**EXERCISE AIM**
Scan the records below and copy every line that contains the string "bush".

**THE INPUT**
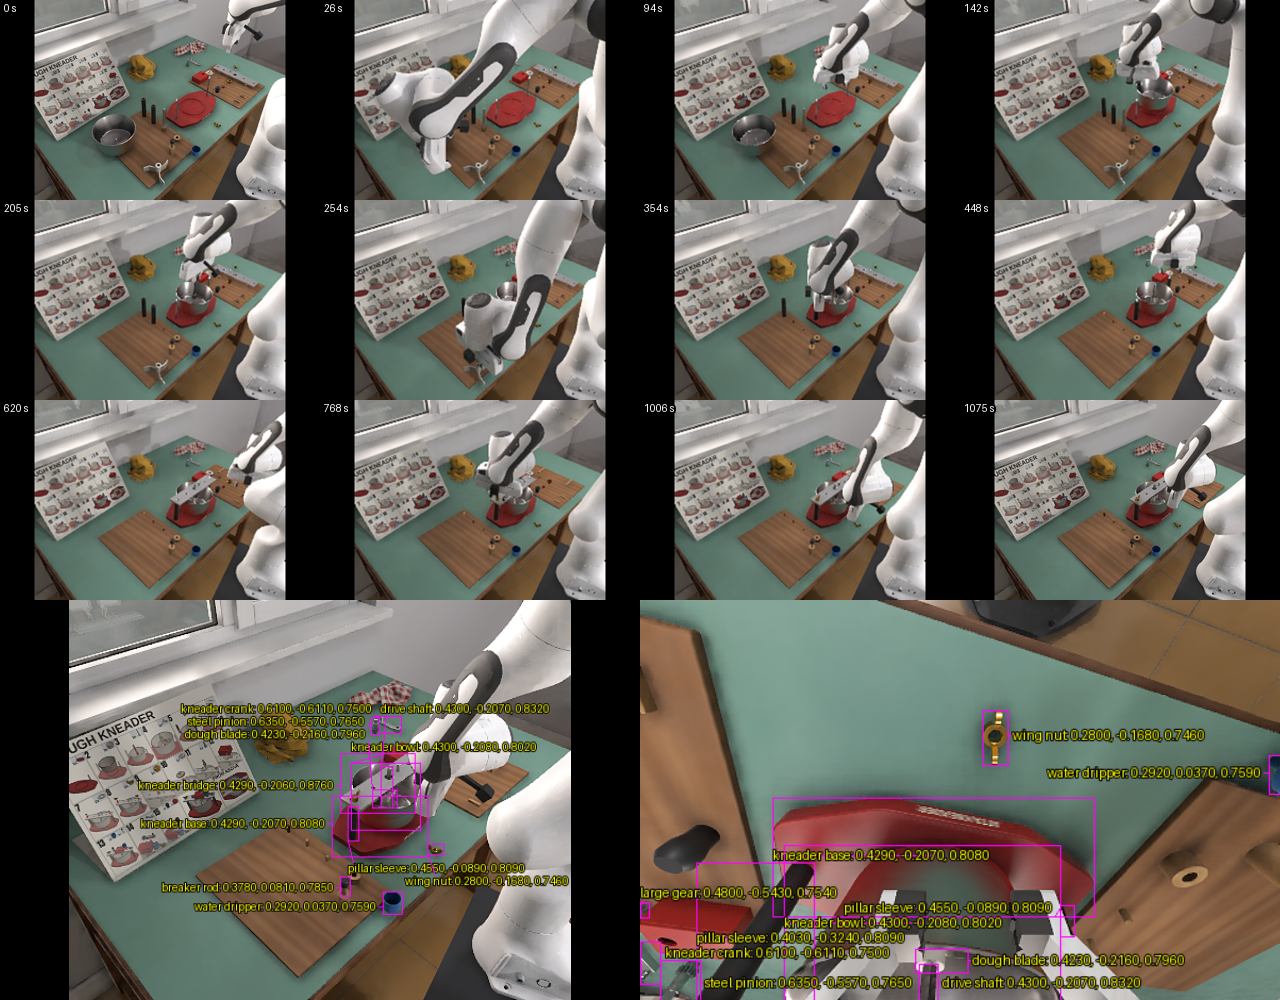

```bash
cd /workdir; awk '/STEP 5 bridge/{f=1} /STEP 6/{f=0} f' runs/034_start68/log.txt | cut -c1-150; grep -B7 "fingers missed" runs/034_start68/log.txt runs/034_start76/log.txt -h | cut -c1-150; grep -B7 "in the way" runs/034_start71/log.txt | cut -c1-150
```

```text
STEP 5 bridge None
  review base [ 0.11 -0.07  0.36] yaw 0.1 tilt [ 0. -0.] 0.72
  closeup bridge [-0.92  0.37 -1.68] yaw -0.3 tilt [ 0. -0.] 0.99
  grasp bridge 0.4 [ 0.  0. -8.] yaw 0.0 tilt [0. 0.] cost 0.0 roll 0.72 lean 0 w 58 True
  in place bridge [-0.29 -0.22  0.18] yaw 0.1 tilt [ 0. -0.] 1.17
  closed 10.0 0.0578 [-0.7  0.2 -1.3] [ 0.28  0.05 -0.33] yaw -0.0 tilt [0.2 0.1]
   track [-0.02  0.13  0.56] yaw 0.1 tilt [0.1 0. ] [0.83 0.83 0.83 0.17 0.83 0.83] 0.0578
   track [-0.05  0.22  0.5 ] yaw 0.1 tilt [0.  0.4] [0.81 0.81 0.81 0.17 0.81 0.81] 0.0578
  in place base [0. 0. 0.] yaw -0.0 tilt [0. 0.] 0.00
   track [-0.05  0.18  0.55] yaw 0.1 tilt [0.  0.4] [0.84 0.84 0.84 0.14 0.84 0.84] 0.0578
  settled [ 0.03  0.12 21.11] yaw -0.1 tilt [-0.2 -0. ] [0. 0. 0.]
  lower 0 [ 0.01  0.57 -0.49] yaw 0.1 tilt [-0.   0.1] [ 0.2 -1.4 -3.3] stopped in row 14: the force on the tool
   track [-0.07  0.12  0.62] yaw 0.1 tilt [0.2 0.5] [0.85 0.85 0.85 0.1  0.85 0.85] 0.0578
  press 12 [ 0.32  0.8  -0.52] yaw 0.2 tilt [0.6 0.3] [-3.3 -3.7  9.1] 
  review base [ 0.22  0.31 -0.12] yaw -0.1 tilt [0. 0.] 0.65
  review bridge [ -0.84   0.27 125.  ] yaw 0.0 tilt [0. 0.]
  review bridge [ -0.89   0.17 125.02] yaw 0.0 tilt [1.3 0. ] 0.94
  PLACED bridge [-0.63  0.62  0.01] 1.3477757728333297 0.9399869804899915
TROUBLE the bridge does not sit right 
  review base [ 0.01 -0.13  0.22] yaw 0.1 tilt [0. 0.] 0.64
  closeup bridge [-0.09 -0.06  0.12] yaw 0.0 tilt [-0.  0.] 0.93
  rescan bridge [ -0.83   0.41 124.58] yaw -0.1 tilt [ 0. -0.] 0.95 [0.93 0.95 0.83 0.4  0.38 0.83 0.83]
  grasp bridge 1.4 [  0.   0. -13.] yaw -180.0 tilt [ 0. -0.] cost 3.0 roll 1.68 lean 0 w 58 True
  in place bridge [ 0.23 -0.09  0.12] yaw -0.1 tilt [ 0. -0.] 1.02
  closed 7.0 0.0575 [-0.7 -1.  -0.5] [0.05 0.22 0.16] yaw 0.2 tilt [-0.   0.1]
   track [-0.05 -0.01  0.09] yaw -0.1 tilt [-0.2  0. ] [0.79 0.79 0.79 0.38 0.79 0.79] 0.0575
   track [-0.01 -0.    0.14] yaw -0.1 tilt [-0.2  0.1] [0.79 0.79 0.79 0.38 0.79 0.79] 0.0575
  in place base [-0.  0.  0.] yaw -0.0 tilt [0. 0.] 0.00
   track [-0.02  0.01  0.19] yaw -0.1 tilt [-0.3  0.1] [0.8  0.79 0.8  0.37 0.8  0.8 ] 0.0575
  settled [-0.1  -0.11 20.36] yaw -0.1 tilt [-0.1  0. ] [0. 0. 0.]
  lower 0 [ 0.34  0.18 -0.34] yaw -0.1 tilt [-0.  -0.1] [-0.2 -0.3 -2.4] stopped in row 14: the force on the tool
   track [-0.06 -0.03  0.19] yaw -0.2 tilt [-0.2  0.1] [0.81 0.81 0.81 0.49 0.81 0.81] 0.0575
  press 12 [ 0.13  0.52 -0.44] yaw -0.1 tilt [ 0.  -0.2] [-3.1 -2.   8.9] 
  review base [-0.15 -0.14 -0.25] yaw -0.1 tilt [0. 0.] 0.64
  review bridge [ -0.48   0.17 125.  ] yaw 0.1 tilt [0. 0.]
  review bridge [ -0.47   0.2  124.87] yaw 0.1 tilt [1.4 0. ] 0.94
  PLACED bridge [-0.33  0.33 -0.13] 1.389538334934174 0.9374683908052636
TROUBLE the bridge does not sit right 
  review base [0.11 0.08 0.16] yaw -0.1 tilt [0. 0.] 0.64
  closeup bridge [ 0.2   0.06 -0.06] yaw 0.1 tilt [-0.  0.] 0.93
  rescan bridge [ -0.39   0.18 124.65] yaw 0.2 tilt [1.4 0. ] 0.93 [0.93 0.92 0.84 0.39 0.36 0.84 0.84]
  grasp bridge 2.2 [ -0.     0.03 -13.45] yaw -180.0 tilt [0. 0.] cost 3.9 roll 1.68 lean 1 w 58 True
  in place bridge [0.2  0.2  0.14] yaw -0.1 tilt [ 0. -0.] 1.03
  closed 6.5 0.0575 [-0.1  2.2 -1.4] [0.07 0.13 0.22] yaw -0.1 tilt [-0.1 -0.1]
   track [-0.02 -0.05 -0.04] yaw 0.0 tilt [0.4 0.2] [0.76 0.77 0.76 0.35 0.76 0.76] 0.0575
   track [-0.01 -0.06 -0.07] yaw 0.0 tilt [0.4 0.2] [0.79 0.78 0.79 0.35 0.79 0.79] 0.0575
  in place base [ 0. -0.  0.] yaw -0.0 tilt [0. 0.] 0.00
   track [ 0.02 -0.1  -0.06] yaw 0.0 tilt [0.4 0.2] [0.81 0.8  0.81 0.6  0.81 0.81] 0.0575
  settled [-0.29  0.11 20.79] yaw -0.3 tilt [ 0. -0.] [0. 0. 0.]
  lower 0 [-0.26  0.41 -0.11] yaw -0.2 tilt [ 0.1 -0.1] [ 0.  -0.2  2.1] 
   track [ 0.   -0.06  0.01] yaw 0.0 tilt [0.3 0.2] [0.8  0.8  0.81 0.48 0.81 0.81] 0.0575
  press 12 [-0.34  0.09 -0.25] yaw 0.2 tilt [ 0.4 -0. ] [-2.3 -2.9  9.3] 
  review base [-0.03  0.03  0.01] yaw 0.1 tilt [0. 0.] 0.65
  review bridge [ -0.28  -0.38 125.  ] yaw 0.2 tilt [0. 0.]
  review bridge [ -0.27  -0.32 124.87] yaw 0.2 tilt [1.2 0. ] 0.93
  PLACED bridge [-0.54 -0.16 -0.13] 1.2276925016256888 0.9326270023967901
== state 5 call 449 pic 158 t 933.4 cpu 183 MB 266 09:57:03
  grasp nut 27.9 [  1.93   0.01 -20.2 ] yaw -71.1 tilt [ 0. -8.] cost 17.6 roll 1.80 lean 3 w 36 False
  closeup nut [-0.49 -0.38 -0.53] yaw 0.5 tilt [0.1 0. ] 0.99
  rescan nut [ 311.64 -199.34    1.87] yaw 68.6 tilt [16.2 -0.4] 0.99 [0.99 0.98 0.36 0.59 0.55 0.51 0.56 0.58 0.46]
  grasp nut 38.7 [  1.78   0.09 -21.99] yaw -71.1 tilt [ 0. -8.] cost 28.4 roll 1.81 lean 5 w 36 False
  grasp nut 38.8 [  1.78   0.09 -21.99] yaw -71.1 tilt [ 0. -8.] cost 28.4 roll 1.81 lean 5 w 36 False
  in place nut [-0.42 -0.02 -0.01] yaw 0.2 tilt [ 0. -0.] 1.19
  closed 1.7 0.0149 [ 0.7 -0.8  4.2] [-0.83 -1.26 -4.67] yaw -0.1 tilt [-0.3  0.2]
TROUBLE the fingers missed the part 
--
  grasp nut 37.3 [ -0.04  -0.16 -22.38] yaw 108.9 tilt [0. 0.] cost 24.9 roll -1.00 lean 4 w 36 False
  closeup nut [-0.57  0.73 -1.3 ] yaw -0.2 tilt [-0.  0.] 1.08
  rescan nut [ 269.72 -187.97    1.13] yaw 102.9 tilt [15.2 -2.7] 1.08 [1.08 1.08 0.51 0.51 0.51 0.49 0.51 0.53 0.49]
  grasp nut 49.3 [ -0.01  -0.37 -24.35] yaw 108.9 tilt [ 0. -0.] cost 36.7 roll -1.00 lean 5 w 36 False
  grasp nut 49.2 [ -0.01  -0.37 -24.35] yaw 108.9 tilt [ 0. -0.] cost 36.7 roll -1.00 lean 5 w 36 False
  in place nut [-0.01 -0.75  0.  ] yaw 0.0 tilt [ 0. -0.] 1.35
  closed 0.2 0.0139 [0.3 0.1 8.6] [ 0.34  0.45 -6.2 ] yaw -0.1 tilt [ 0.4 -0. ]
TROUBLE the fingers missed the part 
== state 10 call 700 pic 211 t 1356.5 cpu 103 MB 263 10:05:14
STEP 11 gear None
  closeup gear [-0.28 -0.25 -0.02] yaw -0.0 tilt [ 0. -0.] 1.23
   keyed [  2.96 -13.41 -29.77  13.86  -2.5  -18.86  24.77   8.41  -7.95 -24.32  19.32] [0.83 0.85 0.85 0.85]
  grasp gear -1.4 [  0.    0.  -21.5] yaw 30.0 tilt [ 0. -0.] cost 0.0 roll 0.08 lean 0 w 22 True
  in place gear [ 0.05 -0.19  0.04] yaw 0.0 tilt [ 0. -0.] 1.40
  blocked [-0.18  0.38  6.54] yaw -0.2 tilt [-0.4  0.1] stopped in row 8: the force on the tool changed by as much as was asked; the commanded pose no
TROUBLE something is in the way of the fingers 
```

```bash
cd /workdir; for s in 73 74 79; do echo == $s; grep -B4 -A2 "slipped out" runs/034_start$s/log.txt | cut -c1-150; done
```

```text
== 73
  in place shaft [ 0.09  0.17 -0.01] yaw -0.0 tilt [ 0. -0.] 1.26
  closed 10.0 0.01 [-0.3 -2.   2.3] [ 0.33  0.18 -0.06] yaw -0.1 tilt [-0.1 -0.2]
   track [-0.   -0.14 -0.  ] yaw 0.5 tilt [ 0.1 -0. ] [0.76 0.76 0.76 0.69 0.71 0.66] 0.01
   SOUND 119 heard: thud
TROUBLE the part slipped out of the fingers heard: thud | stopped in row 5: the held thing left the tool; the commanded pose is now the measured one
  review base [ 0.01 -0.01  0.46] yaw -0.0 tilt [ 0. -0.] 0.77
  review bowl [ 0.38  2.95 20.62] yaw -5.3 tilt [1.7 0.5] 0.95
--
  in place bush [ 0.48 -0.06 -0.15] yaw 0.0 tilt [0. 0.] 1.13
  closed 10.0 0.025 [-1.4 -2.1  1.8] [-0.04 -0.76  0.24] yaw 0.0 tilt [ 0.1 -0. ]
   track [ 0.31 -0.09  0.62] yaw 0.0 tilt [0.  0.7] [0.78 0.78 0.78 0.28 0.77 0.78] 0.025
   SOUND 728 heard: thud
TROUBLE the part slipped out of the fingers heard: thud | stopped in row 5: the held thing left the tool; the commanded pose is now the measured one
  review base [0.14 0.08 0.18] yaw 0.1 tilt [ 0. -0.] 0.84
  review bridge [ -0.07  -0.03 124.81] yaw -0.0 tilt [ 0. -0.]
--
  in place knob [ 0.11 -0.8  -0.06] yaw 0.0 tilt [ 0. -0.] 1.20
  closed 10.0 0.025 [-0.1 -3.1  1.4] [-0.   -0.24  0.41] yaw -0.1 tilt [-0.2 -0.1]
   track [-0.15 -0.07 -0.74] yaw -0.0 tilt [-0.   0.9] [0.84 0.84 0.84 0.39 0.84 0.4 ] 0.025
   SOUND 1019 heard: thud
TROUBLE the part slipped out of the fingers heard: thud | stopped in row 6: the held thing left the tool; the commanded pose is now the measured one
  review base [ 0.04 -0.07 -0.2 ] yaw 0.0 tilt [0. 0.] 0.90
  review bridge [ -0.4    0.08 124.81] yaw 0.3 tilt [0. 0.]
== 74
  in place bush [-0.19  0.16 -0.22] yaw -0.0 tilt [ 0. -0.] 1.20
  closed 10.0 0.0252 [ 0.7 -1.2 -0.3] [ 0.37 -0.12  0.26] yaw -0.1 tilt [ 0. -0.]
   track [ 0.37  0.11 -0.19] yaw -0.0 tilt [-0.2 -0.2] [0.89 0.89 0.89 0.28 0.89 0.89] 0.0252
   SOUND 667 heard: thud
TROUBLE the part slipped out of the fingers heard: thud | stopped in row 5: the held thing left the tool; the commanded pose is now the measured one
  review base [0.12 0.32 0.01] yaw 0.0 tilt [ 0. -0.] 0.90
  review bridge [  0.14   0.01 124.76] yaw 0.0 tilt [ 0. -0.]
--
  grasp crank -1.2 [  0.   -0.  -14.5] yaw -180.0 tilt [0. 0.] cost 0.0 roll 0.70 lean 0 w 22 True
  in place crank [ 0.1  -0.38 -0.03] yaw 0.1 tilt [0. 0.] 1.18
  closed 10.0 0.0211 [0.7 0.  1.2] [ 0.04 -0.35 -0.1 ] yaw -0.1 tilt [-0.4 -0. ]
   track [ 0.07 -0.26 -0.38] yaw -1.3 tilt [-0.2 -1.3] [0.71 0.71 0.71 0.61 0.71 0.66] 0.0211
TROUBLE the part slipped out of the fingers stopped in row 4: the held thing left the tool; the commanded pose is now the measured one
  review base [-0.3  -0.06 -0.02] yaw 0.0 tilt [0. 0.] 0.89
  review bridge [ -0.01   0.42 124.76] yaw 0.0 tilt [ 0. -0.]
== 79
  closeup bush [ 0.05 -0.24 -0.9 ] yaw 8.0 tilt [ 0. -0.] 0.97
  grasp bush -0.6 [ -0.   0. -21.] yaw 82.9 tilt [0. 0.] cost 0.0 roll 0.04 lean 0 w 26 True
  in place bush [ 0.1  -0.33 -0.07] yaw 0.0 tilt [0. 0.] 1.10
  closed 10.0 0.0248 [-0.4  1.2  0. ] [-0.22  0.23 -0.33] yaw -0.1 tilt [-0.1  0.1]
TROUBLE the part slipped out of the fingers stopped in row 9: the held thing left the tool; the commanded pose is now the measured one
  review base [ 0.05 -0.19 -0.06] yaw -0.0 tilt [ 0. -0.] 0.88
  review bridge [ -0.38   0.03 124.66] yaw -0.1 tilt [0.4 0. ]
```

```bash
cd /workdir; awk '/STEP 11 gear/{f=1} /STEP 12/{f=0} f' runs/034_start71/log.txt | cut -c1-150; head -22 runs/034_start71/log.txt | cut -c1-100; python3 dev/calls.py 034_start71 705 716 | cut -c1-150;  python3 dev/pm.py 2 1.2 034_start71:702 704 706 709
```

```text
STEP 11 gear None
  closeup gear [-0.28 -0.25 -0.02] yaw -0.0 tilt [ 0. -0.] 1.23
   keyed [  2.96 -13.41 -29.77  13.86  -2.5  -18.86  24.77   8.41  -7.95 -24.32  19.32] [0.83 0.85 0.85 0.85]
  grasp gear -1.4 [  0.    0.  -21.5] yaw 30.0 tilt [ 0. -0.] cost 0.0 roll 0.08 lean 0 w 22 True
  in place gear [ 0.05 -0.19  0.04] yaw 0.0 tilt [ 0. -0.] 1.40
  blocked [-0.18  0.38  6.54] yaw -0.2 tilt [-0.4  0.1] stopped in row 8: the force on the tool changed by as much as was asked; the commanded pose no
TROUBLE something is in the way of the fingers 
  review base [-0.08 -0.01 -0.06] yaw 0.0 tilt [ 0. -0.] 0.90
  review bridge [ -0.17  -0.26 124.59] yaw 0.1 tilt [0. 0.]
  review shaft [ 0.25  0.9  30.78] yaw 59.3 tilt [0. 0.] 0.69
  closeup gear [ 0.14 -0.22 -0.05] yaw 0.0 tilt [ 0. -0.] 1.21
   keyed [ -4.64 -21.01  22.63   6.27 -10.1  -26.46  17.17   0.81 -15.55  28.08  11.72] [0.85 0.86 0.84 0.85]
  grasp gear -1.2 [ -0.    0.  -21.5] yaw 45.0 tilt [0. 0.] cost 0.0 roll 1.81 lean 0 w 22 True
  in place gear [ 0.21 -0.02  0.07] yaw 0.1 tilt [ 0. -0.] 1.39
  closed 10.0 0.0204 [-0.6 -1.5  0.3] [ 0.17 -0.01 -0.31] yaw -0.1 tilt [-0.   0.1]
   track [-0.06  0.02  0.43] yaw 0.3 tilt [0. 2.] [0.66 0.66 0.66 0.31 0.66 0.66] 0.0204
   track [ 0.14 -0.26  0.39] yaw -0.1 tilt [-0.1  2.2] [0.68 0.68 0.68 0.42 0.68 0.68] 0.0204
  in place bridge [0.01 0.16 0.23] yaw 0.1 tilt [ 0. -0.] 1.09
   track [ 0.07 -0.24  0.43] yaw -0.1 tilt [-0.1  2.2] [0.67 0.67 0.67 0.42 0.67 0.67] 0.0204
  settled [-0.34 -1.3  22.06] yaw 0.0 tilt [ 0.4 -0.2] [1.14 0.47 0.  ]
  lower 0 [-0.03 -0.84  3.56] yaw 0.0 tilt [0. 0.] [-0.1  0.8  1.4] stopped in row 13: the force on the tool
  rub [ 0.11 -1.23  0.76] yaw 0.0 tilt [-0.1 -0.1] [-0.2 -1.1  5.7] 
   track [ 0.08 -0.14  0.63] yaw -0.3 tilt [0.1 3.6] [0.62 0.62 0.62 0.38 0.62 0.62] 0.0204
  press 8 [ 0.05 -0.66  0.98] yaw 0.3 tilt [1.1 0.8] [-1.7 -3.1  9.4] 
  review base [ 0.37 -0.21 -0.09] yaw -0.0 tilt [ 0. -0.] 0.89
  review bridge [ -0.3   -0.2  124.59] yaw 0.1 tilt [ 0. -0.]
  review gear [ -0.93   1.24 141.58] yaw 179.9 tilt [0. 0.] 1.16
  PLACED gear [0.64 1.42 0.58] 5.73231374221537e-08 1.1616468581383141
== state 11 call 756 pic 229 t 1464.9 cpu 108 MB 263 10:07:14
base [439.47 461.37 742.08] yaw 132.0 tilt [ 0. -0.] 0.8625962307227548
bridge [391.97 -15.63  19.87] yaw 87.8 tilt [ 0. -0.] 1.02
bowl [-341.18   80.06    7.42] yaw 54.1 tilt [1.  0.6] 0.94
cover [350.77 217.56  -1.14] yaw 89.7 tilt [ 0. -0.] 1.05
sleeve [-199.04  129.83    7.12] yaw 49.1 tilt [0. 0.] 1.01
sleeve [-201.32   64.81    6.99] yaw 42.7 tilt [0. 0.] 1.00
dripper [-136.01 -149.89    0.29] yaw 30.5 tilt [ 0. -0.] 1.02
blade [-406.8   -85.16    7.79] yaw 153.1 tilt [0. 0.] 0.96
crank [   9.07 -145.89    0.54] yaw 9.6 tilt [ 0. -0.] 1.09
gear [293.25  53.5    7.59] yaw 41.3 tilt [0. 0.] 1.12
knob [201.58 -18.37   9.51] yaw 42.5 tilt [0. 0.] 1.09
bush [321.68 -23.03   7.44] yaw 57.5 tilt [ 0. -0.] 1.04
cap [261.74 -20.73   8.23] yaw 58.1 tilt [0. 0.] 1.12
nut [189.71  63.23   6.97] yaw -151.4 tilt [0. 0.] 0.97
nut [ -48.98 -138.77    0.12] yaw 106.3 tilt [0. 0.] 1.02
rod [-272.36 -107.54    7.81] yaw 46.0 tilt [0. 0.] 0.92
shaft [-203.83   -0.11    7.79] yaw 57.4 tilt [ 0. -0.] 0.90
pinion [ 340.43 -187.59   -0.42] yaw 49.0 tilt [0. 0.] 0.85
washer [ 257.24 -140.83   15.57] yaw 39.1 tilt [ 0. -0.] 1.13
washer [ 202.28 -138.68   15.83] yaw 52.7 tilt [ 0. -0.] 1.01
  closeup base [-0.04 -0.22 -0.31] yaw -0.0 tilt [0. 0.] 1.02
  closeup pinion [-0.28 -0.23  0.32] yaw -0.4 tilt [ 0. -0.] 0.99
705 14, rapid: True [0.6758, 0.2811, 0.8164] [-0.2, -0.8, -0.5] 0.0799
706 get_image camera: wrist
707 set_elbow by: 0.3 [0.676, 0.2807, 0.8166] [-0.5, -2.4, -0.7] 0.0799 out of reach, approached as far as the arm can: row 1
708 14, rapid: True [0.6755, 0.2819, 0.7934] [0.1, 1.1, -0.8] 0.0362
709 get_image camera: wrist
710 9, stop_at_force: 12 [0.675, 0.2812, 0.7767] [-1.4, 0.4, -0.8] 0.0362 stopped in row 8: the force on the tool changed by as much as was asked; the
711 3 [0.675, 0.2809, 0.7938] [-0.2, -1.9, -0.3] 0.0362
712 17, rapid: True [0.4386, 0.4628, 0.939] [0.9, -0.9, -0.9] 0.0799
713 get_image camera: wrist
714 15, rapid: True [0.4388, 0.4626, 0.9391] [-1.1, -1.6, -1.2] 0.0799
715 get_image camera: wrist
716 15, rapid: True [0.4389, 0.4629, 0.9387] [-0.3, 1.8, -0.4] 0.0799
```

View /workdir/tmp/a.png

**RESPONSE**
  in place bush [ 0.48 -0.06 -0.15] yaw 0.0 tilt [0. 0.] 1.13
  in place bush [-0.19  0.16 -0.22] yaw -0.0 tilt [ 0. -0.] 1.20
  closeup bush [ 0.05 -0.24 -0.9 ] yaw 8.0 tilt [ 0. -0.] 0.97
  grasp bush -0.6 [ -0.   0. -21.] yaw 82.9 tilt [0. 0.] cost 0.0 roll 0.04 lean 0 w 26 True
  in place bush [ 0.1  -0.33 -0.07] yaw 0.0 tilt [0. 0.] 1.10
bush [321.68 -23.03   7.44] yaw 57.5 tilt [ 0. -0.] 1.04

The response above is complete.